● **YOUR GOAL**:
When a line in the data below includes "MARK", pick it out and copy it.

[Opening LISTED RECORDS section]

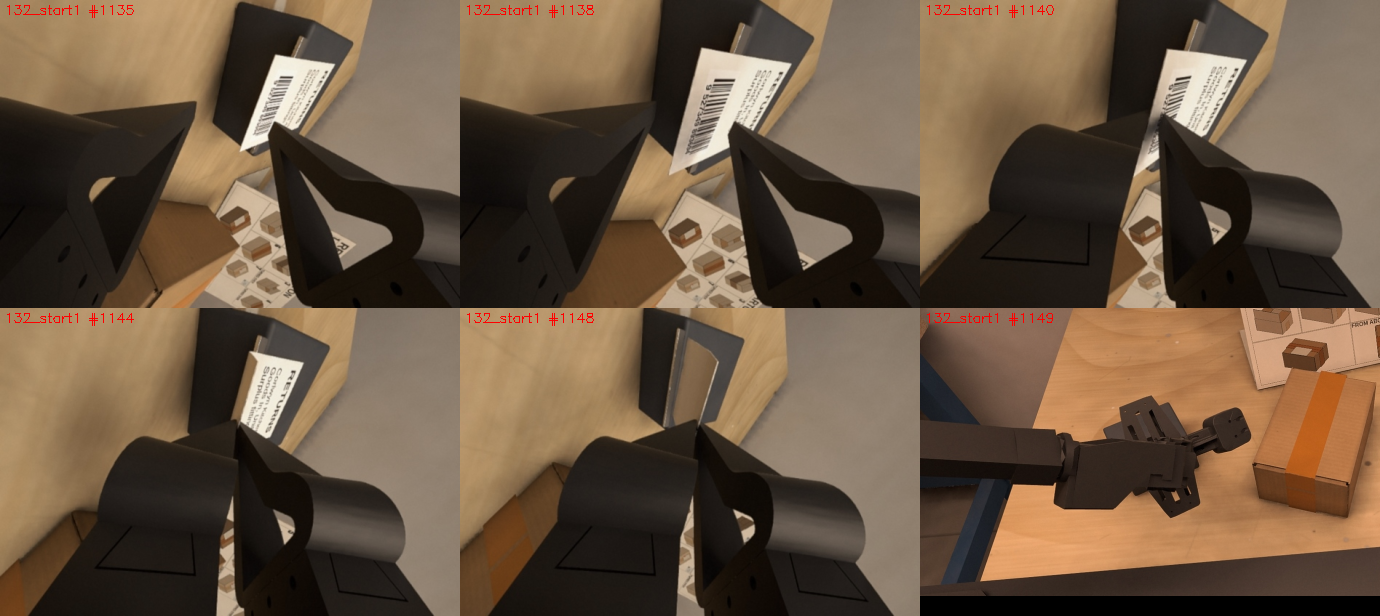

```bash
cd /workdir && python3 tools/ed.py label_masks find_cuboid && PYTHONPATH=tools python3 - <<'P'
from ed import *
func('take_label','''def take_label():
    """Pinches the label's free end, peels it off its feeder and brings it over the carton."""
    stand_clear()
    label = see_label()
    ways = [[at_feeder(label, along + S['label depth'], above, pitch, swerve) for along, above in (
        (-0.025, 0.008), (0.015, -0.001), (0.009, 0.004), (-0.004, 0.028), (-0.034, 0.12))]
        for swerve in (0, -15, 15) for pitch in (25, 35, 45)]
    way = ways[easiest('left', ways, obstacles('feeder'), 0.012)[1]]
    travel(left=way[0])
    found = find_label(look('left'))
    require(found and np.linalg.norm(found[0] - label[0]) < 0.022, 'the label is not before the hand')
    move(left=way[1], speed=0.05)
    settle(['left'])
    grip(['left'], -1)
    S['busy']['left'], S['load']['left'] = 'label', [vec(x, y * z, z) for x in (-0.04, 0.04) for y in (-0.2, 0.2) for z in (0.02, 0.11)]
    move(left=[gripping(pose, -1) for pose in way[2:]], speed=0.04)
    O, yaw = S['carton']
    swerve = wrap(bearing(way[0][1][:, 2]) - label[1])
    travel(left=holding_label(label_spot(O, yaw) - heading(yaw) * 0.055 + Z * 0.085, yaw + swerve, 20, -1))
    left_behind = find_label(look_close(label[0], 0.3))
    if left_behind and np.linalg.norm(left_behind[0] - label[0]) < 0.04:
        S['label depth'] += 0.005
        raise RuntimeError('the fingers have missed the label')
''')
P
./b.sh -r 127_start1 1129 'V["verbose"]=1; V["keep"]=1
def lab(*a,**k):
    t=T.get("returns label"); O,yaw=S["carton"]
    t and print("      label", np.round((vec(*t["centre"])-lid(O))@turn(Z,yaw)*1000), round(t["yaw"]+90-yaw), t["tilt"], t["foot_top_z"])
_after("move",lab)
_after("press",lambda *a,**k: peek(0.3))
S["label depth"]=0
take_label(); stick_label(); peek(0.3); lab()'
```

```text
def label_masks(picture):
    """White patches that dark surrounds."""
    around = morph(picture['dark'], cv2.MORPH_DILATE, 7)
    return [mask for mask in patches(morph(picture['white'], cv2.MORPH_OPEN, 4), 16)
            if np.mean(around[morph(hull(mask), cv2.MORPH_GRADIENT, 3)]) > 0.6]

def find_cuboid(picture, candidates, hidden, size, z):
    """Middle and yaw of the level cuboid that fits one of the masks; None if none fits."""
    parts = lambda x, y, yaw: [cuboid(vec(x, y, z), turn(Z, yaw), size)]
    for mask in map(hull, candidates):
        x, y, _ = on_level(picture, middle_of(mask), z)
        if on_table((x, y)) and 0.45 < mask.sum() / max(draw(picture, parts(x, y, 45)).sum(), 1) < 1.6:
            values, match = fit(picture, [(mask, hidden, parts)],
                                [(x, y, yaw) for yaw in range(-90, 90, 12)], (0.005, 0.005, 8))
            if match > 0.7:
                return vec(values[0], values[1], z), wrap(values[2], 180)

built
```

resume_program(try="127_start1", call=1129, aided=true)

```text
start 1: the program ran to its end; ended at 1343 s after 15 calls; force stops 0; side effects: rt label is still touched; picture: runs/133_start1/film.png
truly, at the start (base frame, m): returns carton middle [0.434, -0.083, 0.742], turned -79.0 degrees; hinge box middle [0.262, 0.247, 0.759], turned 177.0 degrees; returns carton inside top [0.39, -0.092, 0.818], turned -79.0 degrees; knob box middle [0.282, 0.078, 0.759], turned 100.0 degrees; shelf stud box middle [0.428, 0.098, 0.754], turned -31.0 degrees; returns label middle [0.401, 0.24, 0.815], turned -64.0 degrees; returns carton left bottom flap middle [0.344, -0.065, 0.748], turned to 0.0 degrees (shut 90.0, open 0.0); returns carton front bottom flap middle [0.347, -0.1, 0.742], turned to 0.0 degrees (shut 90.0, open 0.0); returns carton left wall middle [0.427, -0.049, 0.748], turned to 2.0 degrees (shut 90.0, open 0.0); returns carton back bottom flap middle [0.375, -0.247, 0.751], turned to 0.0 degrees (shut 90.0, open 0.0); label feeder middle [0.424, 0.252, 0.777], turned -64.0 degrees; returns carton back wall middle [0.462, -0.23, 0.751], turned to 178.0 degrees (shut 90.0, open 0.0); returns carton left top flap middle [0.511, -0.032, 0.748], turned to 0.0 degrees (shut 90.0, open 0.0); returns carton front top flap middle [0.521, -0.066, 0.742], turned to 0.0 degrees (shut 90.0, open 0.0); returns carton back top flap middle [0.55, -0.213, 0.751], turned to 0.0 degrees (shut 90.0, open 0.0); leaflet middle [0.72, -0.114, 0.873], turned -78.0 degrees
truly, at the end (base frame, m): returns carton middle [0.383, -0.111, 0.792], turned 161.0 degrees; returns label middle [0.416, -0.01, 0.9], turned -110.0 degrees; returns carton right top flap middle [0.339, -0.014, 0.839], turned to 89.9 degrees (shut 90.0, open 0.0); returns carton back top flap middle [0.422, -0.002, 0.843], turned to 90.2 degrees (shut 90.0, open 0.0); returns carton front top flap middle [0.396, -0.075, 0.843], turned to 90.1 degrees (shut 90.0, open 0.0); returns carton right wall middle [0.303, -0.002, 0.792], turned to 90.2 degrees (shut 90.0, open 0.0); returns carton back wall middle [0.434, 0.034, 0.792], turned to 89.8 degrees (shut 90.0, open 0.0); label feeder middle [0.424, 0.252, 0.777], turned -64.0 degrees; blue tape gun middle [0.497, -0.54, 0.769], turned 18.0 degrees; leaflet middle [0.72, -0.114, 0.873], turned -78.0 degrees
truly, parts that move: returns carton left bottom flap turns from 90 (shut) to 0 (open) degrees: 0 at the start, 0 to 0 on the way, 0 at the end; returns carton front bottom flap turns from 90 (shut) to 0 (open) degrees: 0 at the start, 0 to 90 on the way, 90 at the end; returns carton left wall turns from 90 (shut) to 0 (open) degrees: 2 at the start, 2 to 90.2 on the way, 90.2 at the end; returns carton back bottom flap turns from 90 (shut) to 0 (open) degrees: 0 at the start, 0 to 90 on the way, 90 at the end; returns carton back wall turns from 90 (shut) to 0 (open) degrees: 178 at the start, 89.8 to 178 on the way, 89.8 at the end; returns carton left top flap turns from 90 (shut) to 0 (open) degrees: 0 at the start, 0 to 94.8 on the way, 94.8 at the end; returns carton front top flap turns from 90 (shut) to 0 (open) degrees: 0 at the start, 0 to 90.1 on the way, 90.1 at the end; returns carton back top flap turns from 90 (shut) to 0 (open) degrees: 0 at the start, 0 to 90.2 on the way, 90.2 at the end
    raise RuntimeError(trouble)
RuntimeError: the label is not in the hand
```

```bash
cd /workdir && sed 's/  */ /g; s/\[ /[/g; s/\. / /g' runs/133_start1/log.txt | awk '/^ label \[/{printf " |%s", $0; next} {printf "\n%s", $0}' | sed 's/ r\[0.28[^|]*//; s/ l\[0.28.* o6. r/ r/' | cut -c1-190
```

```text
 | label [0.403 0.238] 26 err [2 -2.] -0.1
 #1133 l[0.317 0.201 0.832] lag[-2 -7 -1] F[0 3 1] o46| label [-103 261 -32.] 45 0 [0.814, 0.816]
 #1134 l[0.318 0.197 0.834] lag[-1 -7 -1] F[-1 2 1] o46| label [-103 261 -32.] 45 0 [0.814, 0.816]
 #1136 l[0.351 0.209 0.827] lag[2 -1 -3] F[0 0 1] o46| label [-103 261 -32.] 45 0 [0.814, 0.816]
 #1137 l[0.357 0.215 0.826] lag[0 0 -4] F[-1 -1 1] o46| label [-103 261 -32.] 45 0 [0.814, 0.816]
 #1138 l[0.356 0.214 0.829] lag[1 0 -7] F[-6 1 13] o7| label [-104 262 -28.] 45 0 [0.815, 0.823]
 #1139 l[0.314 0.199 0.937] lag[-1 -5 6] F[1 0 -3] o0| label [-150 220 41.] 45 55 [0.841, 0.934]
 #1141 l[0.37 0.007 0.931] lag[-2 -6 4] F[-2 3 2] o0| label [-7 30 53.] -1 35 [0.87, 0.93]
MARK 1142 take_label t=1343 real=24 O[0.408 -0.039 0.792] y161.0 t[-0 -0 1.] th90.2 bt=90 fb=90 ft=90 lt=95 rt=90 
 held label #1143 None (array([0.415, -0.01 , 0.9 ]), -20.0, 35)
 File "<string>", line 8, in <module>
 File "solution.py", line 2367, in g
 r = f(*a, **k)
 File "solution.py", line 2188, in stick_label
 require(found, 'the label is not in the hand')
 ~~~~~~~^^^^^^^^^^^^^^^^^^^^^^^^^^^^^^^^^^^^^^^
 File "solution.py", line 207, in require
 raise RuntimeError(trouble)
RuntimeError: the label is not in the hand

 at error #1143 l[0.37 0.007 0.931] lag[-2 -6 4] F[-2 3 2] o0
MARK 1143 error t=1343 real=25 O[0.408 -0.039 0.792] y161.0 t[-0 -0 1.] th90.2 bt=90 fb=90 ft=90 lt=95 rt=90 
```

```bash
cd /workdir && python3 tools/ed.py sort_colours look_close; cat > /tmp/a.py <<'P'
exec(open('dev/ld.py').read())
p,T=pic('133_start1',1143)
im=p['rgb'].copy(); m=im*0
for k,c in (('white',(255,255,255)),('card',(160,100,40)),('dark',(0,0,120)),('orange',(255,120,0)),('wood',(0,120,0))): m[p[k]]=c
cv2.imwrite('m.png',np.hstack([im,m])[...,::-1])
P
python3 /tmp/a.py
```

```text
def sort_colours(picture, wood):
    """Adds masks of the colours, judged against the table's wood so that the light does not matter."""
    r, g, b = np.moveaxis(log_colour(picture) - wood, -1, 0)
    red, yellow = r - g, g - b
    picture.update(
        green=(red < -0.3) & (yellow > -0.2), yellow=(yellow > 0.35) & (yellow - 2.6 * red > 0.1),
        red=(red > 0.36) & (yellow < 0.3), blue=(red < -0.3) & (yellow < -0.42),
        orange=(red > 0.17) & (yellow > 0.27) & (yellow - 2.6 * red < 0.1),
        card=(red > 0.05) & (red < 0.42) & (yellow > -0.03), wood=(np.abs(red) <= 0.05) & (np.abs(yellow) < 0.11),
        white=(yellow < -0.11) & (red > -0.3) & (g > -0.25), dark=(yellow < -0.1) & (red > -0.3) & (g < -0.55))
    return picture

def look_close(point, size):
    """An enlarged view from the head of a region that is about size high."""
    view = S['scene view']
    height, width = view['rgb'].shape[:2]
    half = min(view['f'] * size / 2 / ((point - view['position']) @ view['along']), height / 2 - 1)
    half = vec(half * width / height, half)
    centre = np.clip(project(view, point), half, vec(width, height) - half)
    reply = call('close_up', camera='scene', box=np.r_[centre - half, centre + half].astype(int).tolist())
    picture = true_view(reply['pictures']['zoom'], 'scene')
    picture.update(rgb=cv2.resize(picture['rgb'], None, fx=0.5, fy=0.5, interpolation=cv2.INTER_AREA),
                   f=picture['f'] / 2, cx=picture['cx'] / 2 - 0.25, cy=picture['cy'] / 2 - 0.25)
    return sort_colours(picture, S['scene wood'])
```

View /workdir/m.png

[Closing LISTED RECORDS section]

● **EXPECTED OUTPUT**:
MARK 1142 take_label t=1343 real=24 O[0.408 -0.039 0.792] y161.0 t[-0 -0 1.] th90.2 bt=90 fb=90 ft=90 lt=95 rt=90 
MARK 1143 error t=1343 real=25 O[0.408 -0.039 0.792] y161.0 t[-0 -0 1.] th90.2 bt=90 fb=90 ft=90 lt=95 rt=90 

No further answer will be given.